塩田平便り:大豆の脱穀と野菜の保存

 先週塩田平に初雪が降りました。幸い雪だったのは朝の少しの時間だけで、すぐにみぞれまじりの雨に変わり、積もることはありませんでした。ここのところ雨がちで、夜は寒いものの昼間は気温が上がることも多い日々です。秋に時間が無くて充分間引き出来なかったので、大きくなっていない大根も沢山あります。作物が育ち続けてくれることはありがたいことです。ただ、雨がちだと水分が下がらないので、最後に残った田んぼの脱穀が出来ず、困っています。その一方で、夜は段々寒くなって来ました。今畑に残っている野菜で、寒さに一番弱いのも大根です。いつ大根を収穫するか、毎年12月の悩みです。

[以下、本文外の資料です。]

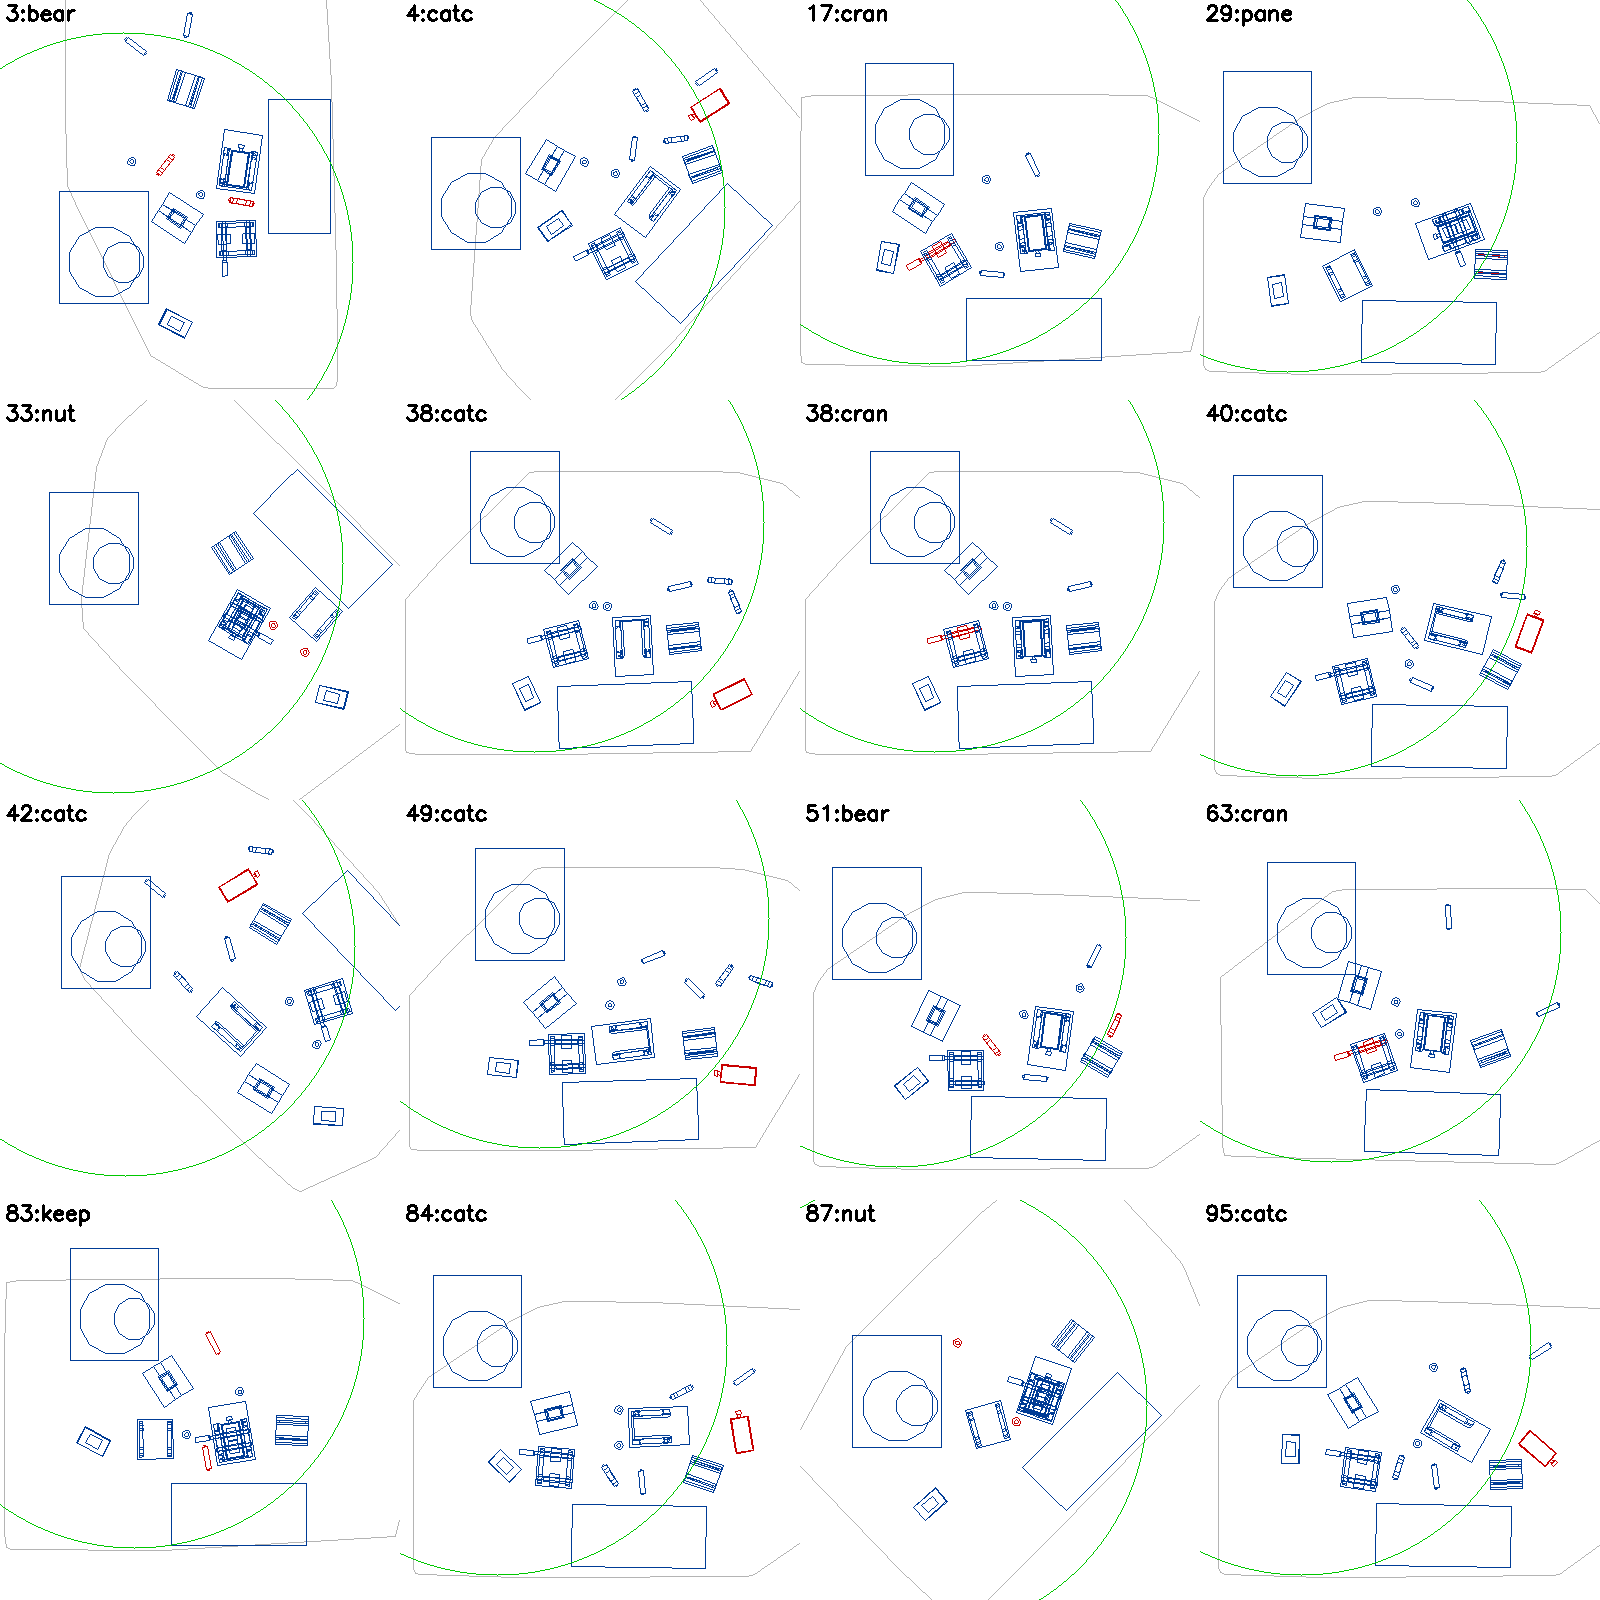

 冬の寒さが厳しい塩田平では、冬の間収穫できる野菜はほとんどありません。越冬できるネギも、土が凍りついて抜けないので、食べることができません。白菜や大根、ネギなどの野菜は、冬の初めに収穫して保存し、冬の間はそれを食べていきます。保存が難しい野菜は野沢菜のように漬物にして保存します。野菜を収穫しても、暖かい日が続くと、野菜が痛んだり、漬物が醗酵し過ぎて保存性が下がったり、おいしくなくなってしまいます。だから寒くなって保存に適した気温になるまでは、野菜を畑に置いておきたいわけです。でも気温は少しずつ下がって行くわけではありません。時々1日だけ急に寒くなる日があったりします。そこで凍結すると、保存しても腐ってしまうのです。

 近所の家々で、野沢菜を収穫したり、漬けたりする光景が目立つようになりました。毎晩のように霜が降り、気温も下がって来たので、漬け時になったということでしょう。大根もほとんどの家で収穫が終わったようです。というわけで、わが家でも、大根と野沢菜の収穫を急がねばならないのですが、大きな問題があります。冬の間の野菜の貯蔵庫も兼ねているわが家の物置が、物で一杯なのです。震災/原発事故の混乱と、色々な物を備蓄した影響です。収穫しても、温度が下がり過ぎない屋内に入れておかないと、夜になれば凍ってしまいます。そう言えばジャガイモも屋外で保管したままでした。これも屋内に移さなければ、凍って腐ってしまいます。先日、ごく一部ですが、凍った大根が出ました。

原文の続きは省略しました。